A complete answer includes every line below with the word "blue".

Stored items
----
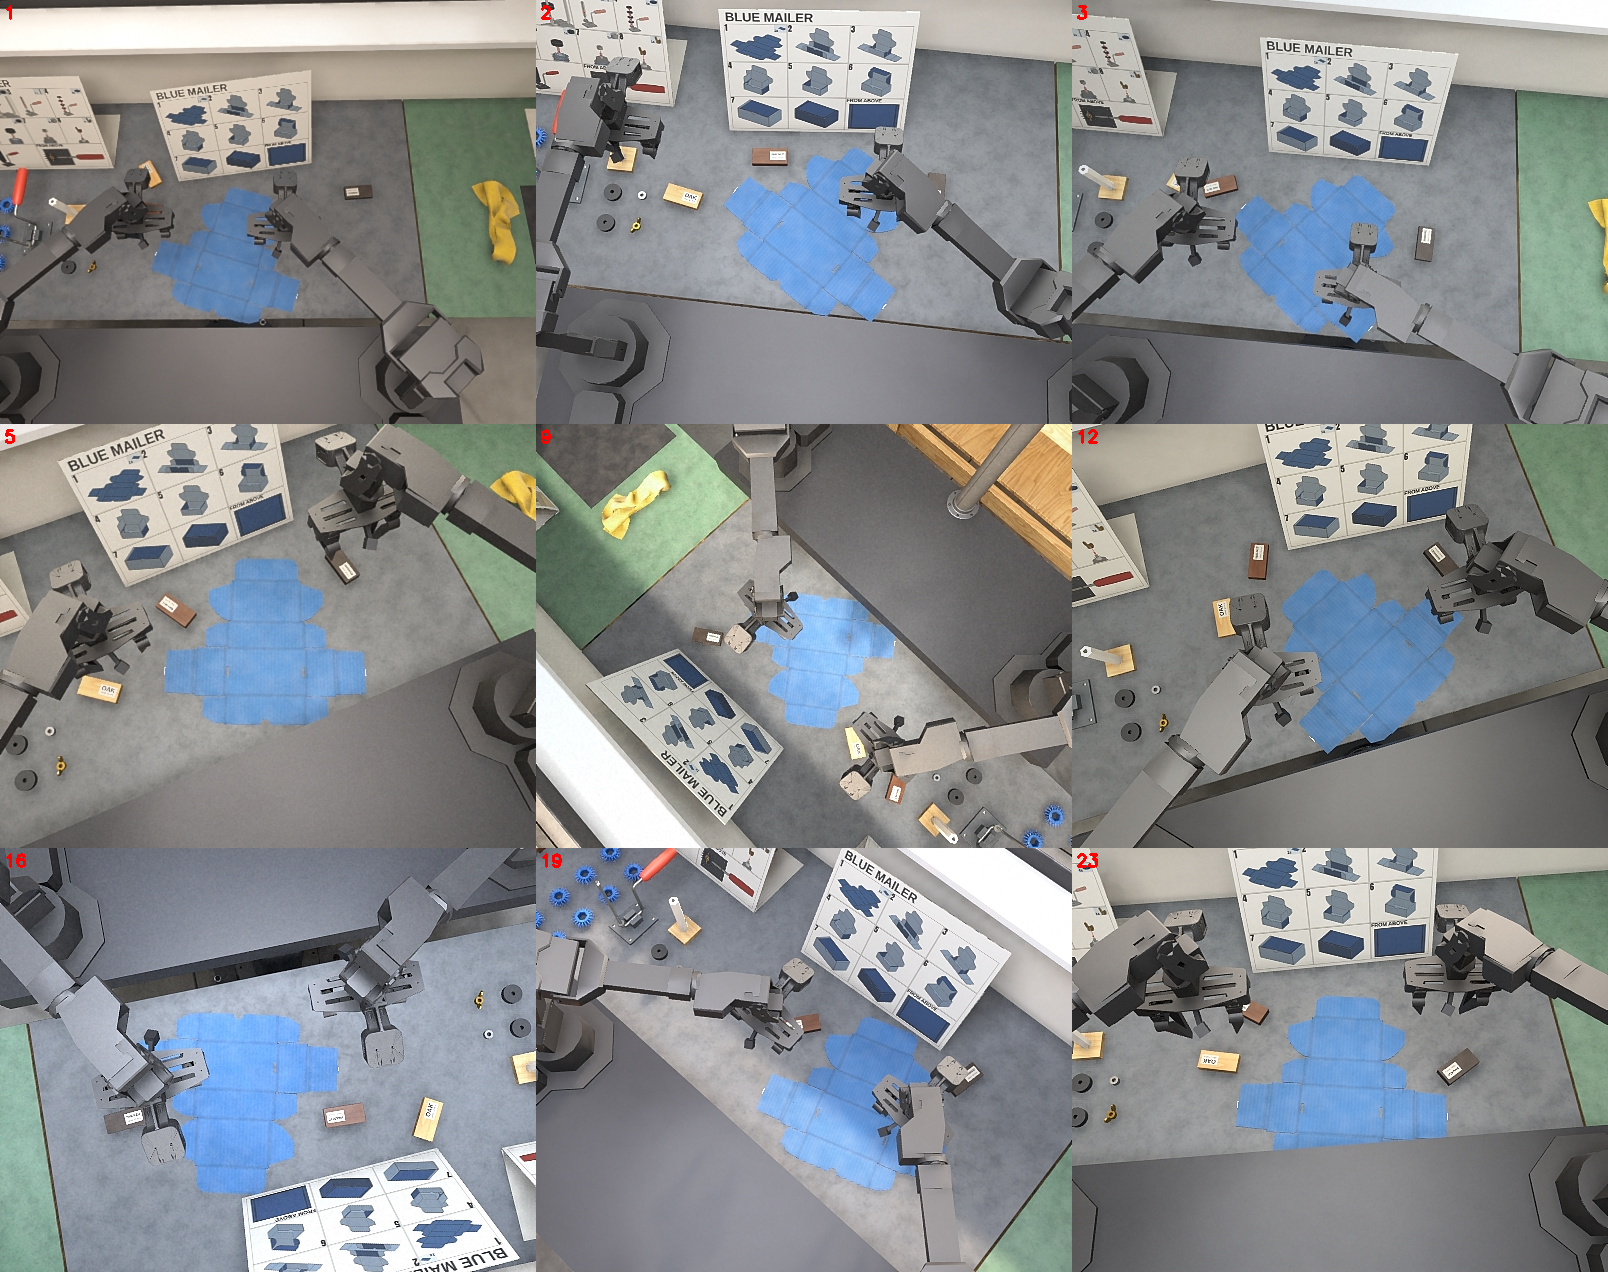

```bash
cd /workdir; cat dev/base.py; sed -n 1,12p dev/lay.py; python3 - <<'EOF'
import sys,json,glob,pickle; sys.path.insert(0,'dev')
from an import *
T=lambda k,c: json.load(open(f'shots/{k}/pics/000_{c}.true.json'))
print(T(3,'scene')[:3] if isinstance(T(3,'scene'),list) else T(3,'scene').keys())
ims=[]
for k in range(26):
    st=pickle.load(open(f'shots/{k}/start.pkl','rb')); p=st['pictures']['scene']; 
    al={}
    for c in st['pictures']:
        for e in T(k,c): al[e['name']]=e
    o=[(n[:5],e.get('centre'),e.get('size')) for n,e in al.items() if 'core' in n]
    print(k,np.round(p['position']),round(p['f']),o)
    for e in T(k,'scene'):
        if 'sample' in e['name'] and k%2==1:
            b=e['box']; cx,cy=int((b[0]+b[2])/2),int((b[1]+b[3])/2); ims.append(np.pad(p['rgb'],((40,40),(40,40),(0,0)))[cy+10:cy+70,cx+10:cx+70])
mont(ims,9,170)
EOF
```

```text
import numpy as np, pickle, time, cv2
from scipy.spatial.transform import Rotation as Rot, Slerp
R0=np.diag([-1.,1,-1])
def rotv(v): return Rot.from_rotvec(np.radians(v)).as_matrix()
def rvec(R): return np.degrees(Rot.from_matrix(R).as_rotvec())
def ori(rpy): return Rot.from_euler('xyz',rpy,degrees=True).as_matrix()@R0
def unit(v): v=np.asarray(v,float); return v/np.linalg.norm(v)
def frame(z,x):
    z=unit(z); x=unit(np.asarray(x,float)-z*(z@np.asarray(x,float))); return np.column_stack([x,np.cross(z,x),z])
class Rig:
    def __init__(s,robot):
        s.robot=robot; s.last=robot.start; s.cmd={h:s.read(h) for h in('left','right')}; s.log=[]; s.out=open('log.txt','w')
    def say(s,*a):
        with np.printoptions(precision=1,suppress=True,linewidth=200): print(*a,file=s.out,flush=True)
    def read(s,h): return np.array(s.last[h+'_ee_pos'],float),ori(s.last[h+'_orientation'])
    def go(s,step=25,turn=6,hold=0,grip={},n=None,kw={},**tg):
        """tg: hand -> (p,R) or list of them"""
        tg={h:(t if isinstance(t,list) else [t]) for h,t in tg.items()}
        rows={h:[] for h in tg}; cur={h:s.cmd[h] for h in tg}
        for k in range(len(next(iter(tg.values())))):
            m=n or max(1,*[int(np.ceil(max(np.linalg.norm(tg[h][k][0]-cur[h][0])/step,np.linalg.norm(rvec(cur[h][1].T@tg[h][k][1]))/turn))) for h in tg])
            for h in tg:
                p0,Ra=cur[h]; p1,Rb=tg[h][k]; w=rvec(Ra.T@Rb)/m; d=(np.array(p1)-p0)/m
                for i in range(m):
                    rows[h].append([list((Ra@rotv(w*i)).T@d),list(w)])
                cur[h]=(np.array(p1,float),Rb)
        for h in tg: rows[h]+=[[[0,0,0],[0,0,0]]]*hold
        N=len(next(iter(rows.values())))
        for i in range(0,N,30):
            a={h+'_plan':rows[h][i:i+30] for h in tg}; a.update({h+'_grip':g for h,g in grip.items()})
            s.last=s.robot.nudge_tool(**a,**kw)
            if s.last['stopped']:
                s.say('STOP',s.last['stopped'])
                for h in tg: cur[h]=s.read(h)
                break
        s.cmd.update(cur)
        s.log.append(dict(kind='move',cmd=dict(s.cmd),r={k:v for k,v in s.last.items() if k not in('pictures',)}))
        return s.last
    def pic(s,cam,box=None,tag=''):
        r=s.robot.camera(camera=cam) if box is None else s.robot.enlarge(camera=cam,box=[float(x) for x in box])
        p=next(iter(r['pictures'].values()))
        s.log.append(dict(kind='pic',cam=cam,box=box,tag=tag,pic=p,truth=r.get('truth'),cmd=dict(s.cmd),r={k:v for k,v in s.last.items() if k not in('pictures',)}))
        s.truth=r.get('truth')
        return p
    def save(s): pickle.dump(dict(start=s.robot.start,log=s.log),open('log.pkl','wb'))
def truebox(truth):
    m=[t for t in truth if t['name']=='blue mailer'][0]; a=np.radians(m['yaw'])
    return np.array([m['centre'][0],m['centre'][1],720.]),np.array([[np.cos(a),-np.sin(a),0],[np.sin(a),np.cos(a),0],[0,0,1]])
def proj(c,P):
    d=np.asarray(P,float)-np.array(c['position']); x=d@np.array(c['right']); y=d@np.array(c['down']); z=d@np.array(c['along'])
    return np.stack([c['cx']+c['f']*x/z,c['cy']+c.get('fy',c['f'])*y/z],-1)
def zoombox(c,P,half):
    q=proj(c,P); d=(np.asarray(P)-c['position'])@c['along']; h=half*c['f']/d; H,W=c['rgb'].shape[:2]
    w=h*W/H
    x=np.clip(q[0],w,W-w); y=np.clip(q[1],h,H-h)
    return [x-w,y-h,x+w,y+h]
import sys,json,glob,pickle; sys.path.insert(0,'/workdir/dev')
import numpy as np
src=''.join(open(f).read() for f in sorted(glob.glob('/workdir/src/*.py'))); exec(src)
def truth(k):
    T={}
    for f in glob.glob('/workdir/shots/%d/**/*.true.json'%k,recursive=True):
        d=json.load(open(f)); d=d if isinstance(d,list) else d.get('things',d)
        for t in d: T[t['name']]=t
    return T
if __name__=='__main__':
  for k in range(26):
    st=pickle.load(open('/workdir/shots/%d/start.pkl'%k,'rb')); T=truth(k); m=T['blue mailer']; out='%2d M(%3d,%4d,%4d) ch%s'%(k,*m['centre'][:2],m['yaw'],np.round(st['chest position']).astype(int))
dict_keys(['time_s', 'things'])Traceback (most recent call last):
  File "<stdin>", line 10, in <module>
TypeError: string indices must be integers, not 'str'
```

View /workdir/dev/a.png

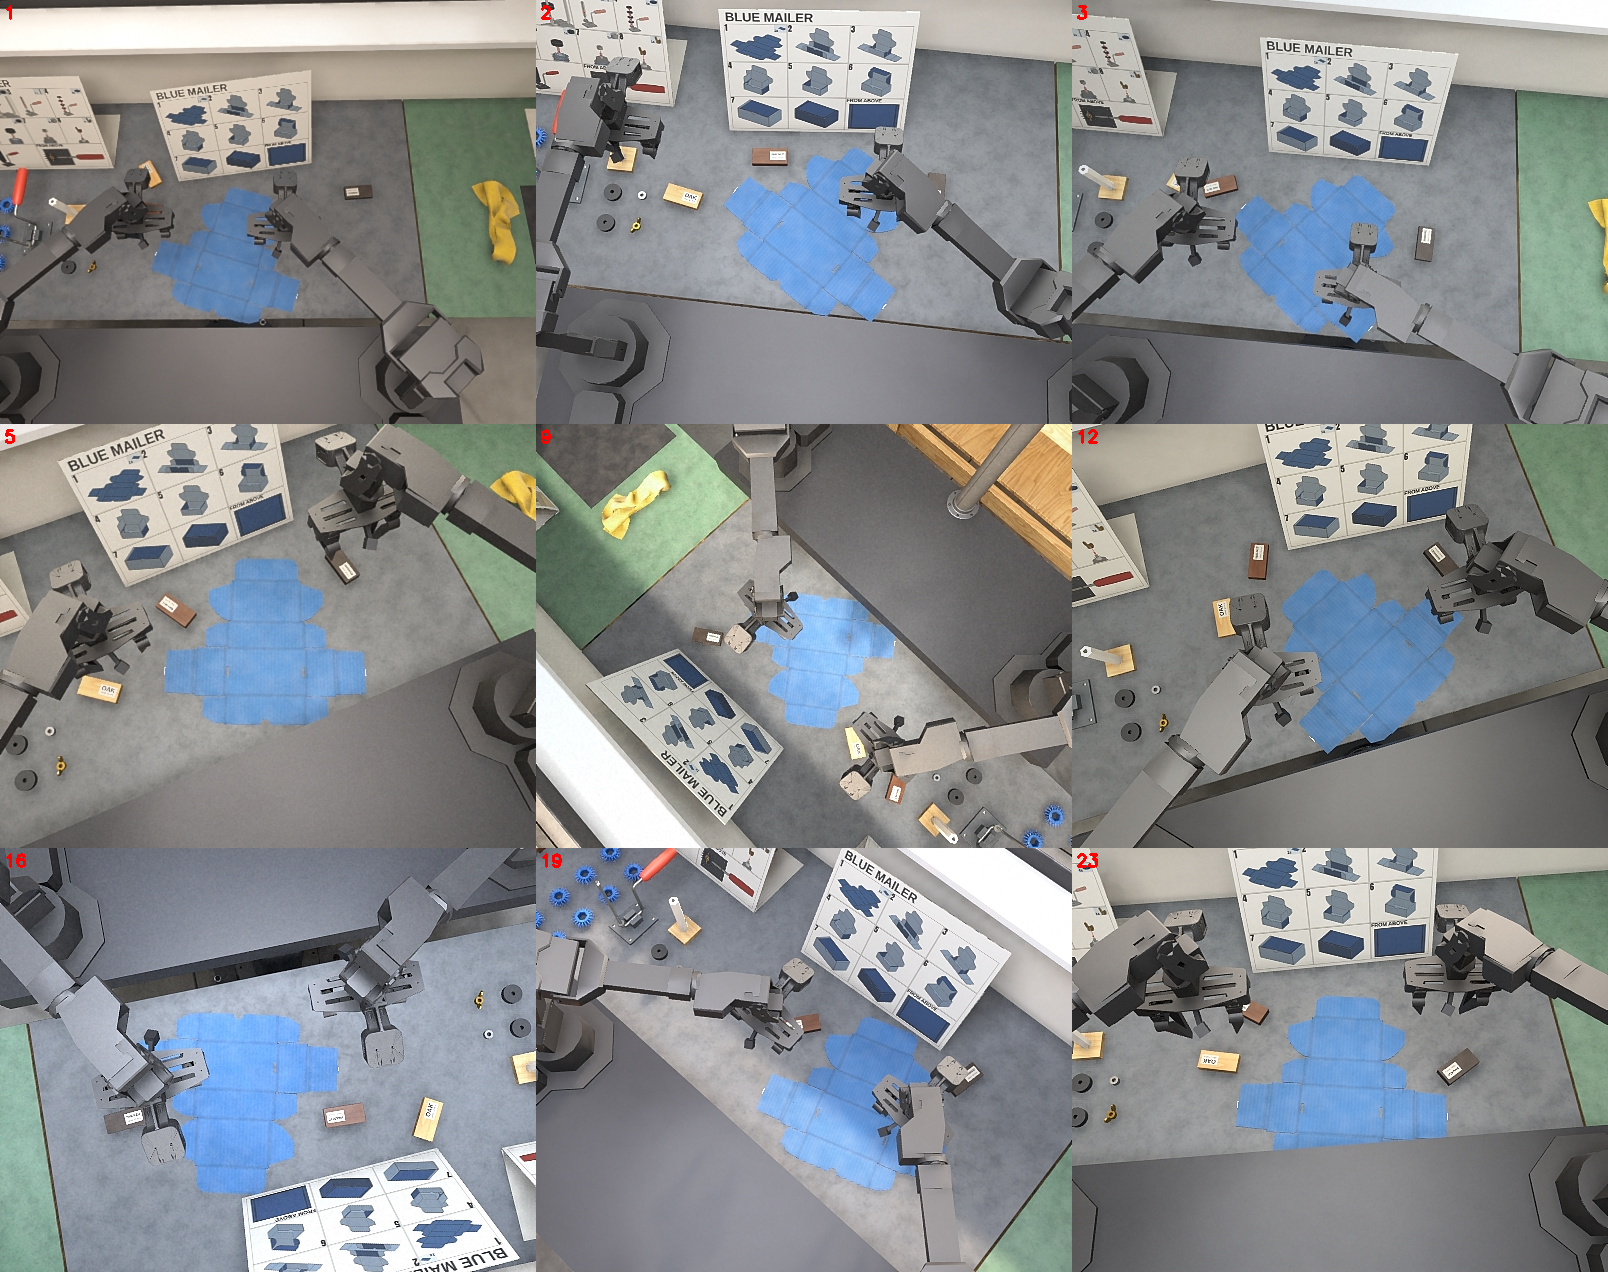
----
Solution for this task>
    m=[t for t in truth if t['name']=='blue mailer'][0]; a=np.radians(m['yaw'])
    st=pickle.load(open('/workdir/shots/%d/start.pkl'%k,'rb')); T=truth(k); m=T['blue mailer']; out='%2d M(%3d,%4d,%4d) ch%s'%(k,*m['centre'][:2],m['yaw'],np.round(st['chest position']).astype(int))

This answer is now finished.